The amendments reflected the desires of many GOP lawmakers, who say that they will support only a comprehensive overhaul that puts a higher priority on law enforcement along the border and in the workplace. The Senate Judiciary Committee will begin considering the amendments Thursday, and the fate of the 844-page bill will be tested by a process that is likely to stretch through several days of hearings in coming weeks.
Immigration advocates fear that an extended amendment process will derail the legislation by breaking apart a fragile, bipartisan coalition of eight senators that negotiated the package over several months.
“This debate should be thoughtful and thorough. It will be arduous, and it ought to be deliberate,” said Sen. Charles E. Grassley (R-Iowa), the ranking Republican on the committee, who offered 77 amendments. “Legislation of this magnitude should be carefully considered and the consequences thought through, and I expect a robust debate.”

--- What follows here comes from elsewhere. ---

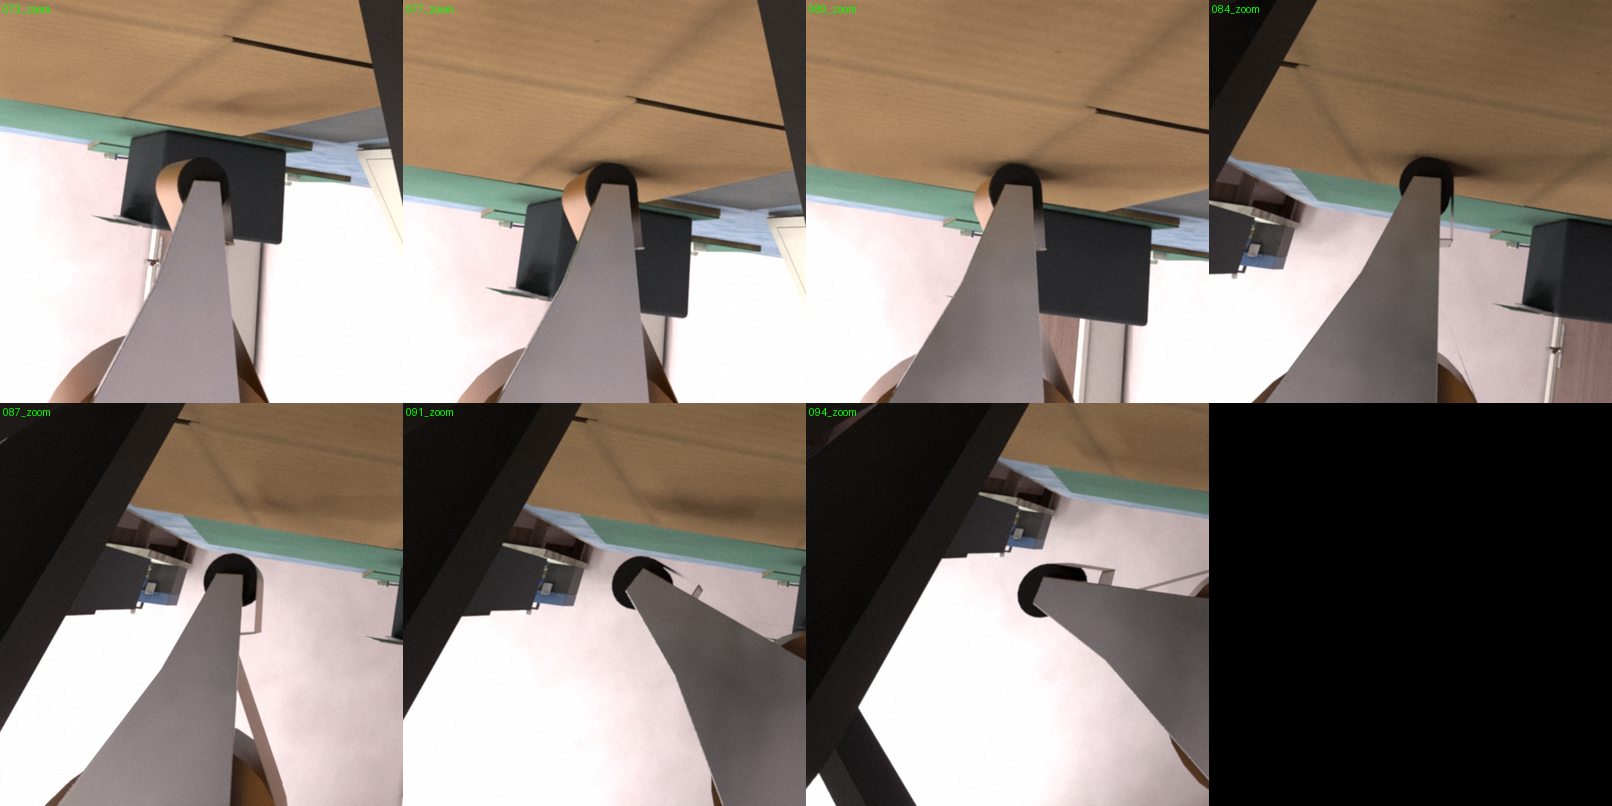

Although Democrats have generally been more supportive of the bill, they offered dozens of amendments, including two from Judiciary Committee Chairman Patrick J. Leahy (Vt.) that would allow same-sex foreign spouses and partners of U.S. citizens to apply for visas. Republicans have said that they will not support any comprehensive bill that includes gay rights protections.
Despite the potential pitfalls, the sponsors of the legislation expressed confidence Tuesday that it will survive, even thrive, through the amendment process. Members of both parties acknowledged that the bill is likely to grow more conservative in nature because the GOP-controlled House is unlikely to support the legislation in its current form.
“Most of the suggestions we have heard raise legitimate points and suggestions on how to improve the bill,” said Sen. Marco Rubio (R-Fla.), a member of the bipartisan group whose support is considered crucial in selling the bill to conservatives. “The good news is that . . . most conservatives are ready to support immigration reform, so long as it takes serious steps to prevent another wave of illegal immigration in the future.”
The four Democrats and four Republicans in the coalition have said that they will work together to fend off any “poison pill” amendments offered with the intent of killing the legislation. In 2007, several controversial amendments from both parties helped sink a comprehensive immigration proposal in the Senate.
What’s unclear is which provisions the group is willing to entertain. Rubio, a potential 2016 presidential candidate, has come under fire from some conservatives for his support of the legislation, which would provide a path to citizenship for an estimated 11 million illegal immigrants.
Rubio aides said he is likely to support proposals to require double-layered fencing along the Southwest border, increase the number of background checks for illegal immigrants and reduce the number of undocumented immigrants who are eligible for legal status.
The senator met Tuesday afternoon with more than a dozen conservative activists to discuss their concerns.
“Whatever bill makes it to the president’s desk will be different than the one we see now, and I think it will move significantly to the right,” said Alex Nowrasteh, an immigration policy analyst with the Cato Institute, a libertarian think tank.
Jeffrey Bell, policy director with the American Principles Project, said Rubio was “confident that he can get the changes, that the bill has to change somewhat and that, at the end of the day, it’s going to be okay.”
Leahy has said that he hopes the Judiciary Committee will finish the amendment process and hold a vote on the bill by the end of the month, potentially sending it to the floor for a full Senate vote in the summer.
House leaders are weighing whether to consider a comprehensive immigration bill or to break it into smaller pieces, a tactic opposed by Democrats and the White House.
President Obama has expressed confidence about the legislation’s prospects, but he has acknowledged that plenty of potential problems lie ahead.
On Tuesday, the White House released a three-minute video featuring Obama adviser David Simas, whose parents emigrated from Portugal.
“When we think about what’s at stake for immigration reform,” he says in the video, “it’s a continuation of what we’ve always been — both a nation of laws and a nation of immigrants.”